I think that describes what some of my friends envision when I say I’m a practicing Catholic… and it may even remind you of someone at your parish! But let’s be real, this does not depict a “typical day” for a Catholic! The full celebration of Catholic life involves seasons — ups and downs, times we look ahead with joy and also times of remembrance, reflection, and even mourning. However, if we’re not careful, we may find that we’re living more in Good Friday than Easter Sunday.

Whole Truth: the Church Wants You to Live Your Faith With Joy

The Church desires you to have joy and freedom. In John’s Gospel, Jesus said “I came that they may have life and have it abundantly” (John 10:10). Pope Francis put his own spin on this during a homily in 2017, saying, “a Christian who continually lives in sadness is not a Christian.” Sure, life will have moments of sadness. For some, these will be longer periods of sadness, and I don’t think the pope is mad at you for that. I believe that Pope Francis, much like Jesus Himself, wants to see you radiant with the joy of the Gospel. The pope is challenging us to not have a negative mindset about everything, but this is only possible when we remember who we are and who our Father is. “That pessimism of life is not Christian,” the pope continued. “It is rooted in not knowing that you are forgiven, it is rooted in not feeling the caress of God. And the Gospel shows us this joy.”

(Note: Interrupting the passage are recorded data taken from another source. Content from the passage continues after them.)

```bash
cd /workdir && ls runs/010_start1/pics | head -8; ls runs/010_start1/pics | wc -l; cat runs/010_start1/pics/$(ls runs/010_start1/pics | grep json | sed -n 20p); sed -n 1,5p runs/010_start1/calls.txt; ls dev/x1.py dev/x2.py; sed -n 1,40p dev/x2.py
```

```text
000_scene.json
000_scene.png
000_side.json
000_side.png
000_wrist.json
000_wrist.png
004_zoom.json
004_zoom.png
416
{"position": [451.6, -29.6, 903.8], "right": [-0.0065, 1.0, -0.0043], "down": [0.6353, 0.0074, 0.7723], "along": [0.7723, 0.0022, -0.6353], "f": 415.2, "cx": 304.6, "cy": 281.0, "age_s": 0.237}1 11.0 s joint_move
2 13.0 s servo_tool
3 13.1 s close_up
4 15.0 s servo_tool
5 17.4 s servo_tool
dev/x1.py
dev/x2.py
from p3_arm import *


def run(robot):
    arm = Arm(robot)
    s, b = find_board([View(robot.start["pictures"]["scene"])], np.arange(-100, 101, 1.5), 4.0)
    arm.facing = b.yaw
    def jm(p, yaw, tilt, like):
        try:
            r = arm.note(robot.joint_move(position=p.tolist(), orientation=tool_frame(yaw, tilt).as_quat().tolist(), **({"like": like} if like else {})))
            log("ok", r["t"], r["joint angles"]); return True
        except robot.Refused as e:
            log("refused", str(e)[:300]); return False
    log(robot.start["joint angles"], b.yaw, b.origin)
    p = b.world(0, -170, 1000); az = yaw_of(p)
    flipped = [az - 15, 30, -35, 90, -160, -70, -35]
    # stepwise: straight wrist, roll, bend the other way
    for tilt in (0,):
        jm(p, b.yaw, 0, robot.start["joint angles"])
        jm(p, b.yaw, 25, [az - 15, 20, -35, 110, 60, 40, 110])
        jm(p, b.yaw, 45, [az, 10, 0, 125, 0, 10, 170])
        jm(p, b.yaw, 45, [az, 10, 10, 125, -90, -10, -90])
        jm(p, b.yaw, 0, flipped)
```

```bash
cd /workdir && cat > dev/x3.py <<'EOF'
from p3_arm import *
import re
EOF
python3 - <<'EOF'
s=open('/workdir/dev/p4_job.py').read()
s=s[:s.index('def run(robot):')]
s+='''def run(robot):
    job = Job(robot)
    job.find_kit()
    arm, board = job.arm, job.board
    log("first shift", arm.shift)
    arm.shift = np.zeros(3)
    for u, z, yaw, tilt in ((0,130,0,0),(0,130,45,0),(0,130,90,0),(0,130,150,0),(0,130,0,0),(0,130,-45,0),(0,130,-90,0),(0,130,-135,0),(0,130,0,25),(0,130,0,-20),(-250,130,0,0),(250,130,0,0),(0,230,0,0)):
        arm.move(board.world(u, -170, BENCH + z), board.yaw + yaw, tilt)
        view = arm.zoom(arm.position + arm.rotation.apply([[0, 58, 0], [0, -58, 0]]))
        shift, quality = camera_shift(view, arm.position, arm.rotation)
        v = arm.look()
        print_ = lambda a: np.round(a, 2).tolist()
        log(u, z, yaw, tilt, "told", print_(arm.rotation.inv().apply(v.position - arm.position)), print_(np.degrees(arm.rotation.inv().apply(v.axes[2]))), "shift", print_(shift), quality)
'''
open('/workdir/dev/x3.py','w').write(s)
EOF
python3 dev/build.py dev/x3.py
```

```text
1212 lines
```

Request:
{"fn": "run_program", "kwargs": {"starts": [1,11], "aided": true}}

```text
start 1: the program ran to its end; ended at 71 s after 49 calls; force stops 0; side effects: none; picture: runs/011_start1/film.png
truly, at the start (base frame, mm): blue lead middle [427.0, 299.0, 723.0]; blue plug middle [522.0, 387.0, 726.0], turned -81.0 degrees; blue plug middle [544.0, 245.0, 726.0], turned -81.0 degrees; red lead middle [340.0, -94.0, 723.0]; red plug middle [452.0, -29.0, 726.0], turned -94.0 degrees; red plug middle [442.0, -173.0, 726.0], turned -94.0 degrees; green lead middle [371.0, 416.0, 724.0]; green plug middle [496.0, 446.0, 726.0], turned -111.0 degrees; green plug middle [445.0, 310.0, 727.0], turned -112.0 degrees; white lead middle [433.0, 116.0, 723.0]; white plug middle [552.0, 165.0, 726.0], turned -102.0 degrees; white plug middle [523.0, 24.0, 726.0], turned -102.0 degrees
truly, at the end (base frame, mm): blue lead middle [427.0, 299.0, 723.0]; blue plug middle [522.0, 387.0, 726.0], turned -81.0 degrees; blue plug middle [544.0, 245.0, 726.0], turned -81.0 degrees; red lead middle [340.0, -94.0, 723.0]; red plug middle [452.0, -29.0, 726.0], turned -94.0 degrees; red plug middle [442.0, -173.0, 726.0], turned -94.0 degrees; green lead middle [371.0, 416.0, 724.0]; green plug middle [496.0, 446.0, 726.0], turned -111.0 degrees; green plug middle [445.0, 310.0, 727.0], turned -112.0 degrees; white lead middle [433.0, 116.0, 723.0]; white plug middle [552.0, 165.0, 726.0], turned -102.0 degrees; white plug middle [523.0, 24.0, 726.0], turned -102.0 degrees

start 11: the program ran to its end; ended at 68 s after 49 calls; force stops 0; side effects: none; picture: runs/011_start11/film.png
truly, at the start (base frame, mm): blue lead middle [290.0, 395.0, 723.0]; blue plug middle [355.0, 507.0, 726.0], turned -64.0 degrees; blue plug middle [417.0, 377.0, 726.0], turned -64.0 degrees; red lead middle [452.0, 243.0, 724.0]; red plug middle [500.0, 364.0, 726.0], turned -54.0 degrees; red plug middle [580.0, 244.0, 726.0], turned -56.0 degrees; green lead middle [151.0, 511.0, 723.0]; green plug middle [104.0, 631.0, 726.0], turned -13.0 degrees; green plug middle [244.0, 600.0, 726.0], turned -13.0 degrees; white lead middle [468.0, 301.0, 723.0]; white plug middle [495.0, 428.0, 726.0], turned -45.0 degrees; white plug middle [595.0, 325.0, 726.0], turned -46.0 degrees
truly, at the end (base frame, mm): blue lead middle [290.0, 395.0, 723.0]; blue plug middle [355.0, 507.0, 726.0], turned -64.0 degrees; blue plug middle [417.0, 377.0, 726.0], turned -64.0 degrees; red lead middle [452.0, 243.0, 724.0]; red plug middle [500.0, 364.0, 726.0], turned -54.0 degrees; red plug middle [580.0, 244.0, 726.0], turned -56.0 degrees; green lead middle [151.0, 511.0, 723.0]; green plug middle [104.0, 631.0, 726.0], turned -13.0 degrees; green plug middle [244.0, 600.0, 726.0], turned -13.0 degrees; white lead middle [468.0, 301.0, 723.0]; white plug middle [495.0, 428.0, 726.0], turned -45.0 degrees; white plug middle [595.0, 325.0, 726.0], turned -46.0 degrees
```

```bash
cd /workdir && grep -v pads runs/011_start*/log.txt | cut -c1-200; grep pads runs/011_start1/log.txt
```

With these words in mind, we should recommit to a spirit of joyful optimism — a trait that most people lack in today’s culture of 24 hour bad news coverage and drama-filled headlines on websites, in magazines, and on our social media feeds. We can’t forget about the cross, just as we cant forget about the imperfections that exist in our world. However, we must remember that Jesus rose from the grave on Easter Sunday, just a few days after Good Friday. Death was defeated, once and for all. Jesus had the last word. We must be people of hope.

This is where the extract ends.